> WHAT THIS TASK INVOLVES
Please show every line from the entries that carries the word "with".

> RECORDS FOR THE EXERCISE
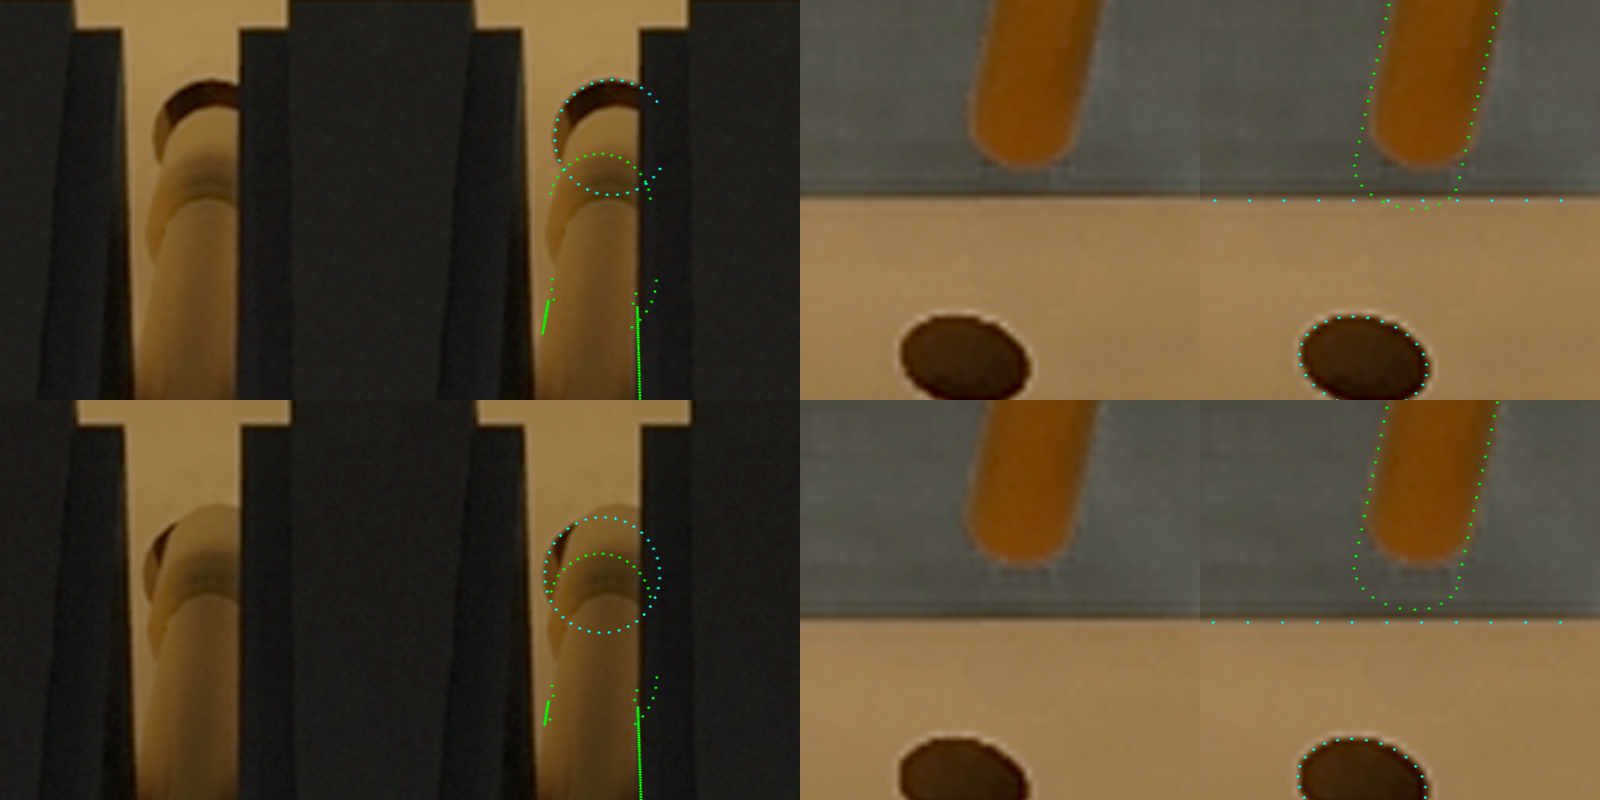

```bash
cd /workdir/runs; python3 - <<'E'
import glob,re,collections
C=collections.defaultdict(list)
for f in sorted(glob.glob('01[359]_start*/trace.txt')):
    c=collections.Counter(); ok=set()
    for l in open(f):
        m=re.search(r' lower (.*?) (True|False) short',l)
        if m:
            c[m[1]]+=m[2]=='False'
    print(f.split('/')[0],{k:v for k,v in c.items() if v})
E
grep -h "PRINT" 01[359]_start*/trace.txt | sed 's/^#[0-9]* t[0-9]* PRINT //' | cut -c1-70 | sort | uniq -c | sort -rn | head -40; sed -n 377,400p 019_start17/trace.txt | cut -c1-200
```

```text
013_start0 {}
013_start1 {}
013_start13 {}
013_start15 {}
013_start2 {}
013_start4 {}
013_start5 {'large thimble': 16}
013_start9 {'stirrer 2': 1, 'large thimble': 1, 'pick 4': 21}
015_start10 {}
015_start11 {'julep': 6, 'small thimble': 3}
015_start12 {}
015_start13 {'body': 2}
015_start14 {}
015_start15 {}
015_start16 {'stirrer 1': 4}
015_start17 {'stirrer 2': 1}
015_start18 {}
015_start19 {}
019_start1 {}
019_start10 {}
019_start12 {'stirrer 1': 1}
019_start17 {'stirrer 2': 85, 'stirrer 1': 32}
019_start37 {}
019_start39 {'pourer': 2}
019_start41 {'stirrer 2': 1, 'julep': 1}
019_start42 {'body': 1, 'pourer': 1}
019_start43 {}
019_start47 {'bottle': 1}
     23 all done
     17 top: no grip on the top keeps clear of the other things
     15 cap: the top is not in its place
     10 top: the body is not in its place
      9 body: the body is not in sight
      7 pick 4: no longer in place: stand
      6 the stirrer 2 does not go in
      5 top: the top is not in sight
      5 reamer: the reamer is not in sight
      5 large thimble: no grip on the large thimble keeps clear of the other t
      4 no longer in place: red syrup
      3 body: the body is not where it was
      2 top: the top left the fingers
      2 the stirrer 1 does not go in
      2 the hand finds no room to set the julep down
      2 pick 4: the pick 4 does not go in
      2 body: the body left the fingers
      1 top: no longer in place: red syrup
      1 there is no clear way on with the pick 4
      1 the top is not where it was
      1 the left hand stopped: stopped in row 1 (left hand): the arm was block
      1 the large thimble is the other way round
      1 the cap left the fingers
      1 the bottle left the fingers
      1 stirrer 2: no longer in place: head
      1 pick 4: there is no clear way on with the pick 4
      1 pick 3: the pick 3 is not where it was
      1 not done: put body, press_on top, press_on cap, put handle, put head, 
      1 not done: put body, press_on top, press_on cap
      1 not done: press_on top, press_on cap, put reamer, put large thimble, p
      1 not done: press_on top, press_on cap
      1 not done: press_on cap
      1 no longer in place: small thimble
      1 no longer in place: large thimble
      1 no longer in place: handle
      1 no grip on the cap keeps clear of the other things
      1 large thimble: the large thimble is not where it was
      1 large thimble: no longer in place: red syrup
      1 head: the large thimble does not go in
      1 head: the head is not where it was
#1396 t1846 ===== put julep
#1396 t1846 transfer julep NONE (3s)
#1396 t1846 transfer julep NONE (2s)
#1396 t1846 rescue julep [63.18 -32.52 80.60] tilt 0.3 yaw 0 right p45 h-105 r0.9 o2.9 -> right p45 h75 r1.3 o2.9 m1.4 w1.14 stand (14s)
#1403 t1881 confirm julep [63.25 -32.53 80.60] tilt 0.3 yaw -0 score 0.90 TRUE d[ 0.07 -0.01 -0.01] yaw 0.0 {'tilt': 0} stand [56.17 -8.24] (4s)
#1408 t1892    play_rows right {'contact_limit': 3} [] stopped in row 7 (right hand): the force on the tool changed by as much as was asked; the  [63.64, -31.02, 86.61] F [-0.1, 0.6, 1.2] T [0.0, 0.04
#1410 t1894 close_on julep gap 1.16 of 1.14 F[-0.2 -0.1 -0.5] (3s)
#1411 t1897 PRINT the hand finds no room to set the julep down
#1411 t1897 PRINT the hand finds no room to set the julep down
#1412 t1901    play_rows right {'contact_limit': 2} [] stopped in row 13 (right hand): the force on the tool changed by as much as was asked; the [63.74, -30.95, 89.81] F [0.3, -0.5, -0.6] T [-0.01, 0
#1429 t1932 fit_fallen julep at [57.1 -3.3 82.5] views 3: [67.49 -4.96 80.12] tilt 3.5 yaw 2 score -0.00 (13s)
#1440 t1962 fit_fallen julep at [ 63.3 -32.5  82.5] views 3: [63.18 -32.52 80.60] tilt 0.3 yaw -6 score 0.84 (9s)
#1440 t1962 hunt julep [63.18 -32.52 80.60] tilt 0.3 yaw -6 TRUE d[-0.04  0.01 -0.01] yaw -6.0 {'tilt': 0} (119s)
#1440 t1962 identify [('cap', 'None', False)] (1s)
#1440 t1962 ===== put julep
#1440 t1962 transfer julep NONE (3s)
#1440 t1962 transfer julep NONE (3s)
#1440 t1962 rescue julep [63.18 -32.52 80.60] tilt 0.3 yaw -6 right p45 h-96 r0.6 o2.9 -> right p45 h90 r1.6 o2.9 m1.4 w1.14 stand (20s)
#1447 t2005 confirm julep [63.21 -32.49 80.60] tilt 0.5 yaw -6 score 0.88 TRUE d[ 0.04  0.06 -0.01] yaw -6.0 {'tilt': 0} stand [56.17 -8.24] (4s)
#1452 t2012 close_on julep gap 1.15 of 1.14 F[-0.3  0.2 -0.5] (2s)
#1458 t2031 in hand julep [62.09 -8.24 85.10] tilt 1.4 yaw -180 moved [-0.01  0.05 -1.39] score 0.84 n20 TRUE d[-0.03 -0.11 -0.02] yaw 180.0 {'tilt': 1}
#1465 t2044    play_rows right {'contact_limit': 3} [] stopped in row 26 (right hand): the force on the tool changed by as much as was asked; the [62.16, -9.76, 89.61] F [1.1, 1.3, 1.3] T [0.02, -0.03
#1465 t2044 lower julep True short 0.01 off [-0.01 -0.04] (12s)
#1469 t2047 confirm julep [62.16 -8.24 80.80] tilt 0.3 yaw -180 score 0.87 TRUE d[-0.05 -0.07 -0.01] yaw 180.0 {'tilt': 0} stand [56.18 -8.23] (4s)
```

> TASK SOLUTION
      1 there is no clear way on with the pick 4
      1 pick 4: there is no clear way on with the pick 4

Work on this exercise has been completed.